His cousin sat on the sofa eating an Italian sandwich from Vitale’s, bottle of Coca-Cola resting on the safe. Chink Montague, homicide detectives, and rich people’s hired muscle looking for this motherfucker and he’s eating a goddamn sandwich in his office.

“I have a key,” Freddie said. He chewed. “Remember when May was being born and you had to rush to University Hospital? Before Rusty came on. You asked me to lock up. Gave me the key.”

Carney said, “That was seven years ago.”

“You never asked for it back so I assumed you wanted me to hold on to it. Why are you looking at me like that?” Freddie grinned. “Be glad you never gave me the combination to the safe.”

FIVE

Linus came up with the score in St. Augustine, far as Freddie could tell. “It wasn’t like him to stick to one thing,” Freddie told Carney. “He had ideas—this day that and tomorrow something else.” For an “eraser key” on typewriters, and a special cap on medicine bottles to prevent them from being opened by little kids. A junkie word-of-mouth system tracked which doctors were soft touches for morphine scrips and which drugstores sold needles no questions asked—what if there were a “Yellow Pages for Dopeheads” that listed this week’s shady or clueless docs and pharmacies? The schemes were far-fetched or abundantly flawed, were shared once and never mentioned again.
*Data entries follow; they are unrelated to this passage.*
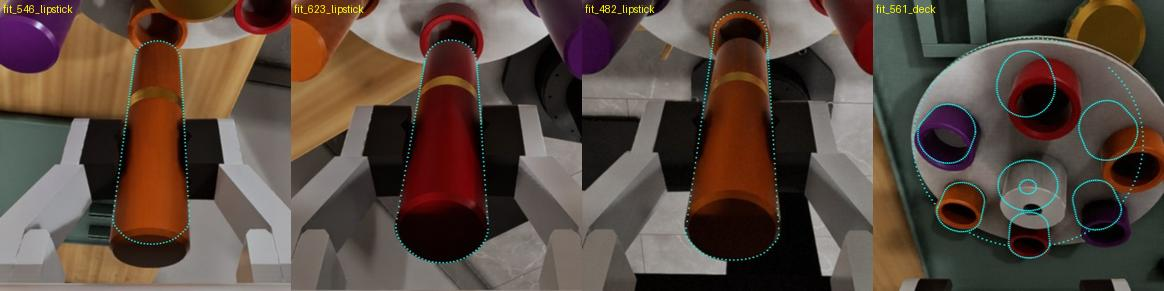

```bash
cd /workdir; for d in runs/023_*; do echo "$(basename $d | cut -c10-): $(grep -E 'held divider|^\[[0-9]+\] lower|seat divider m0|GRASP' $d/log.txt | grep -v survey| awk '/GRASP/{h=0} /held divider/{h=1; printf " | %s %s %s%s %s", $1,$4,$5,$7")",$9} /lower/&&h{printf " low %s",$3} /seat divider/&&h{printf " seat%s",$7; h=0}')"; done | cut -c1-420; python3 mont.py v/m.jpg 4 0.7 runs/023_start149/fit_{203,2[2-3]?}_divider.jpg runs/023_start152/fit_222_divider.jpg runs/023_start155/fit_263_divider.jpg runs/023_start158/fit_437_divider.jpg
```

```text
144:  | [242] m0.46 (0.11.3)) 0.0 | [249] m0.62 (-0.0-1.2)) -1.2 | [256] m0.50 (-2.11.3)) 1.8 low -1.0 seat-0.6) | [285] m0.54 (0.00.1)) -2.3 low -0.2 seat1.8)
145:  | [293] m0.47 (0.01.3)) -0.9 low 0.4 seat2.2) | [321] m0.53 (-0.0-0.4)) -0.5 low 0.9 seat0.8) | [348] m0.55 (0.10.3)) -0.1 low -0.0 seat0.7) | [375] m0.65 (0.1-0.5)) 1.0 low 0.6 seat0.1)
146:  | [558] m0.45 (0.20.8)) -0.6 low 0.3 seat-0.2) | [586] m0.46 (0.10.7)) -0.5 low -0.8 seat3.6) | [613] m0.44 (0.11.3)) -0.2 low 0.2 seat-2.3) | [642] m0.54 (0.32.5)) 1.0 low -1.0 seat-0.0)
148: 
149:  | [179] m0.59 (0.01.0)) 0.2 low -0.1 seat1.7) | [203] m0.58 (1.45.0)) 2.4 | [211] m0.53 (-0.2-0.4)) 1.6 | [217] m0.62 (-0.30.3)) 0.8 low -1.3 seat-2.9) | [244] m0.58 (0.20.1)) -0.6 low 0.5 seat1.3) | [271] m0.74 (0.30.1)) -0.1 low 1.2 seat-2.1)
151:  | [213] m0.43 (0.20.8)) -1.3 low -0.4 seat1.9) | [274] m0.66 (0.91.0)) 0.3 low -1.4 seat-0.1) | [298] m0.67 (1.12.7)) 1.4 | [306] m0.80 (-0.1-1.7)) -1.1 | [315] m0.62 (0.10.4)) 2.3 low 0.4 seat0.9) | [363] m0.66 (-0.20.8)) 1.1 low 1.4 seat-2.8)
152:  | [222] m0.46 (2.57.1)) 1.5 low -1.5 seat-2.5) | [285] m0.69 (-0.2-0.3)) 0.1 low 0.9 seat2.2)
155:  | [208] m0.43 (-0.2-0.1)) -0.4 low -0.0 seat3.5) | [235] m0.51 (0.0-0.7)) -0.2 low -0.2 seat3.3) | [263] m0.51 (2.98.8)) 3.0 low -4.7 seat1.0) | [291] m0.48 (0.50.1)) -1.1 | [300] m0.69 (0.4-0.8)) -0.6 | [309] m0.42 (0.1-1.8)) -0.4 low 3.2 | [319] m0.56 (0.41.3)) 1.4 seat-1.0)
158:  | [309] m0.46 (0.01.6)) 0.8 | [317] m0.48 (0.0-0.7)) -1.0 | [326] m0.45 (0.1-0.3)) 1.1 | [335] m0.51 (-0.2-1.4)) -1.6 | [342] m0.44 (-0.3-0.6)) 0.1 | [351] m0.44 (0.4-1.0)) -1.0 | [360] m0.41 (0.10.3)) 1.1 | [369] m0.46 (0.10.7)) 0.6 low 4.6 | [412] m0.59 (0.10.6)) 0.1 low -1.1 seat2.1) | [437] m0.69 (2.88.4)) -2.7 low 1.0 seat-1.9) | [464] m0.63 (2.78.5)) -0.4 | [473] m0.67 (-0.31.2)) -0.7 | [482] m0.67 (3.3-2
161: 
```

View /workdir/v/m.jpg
The heist was different. “Linus kept bringing up the setup, turning it over in his head the whole drive back.

“By then we were like brothers,” Freddie said. Carney took it as the insult it was intended to be, and it pleased Freddie to get under his cousin’s skin. When was the last time they’d hung out like this, just the two of them? Like the old days. Now as then, it was Freddie’s job to fend off the silence. Too much silence and you might get to thinking about things. Freddie the storyteller, Carney the straight man, the audience. It worked for a long time.

The front door of Carney’s Furniture was locked. The blinds in the office window overlooking the showroom were shut. Carney’s office was the captain’s cabin in a sub: Run Silent, Run Deep. The world didn’t know what was going on down here in the dark and those below were blind to everything topside.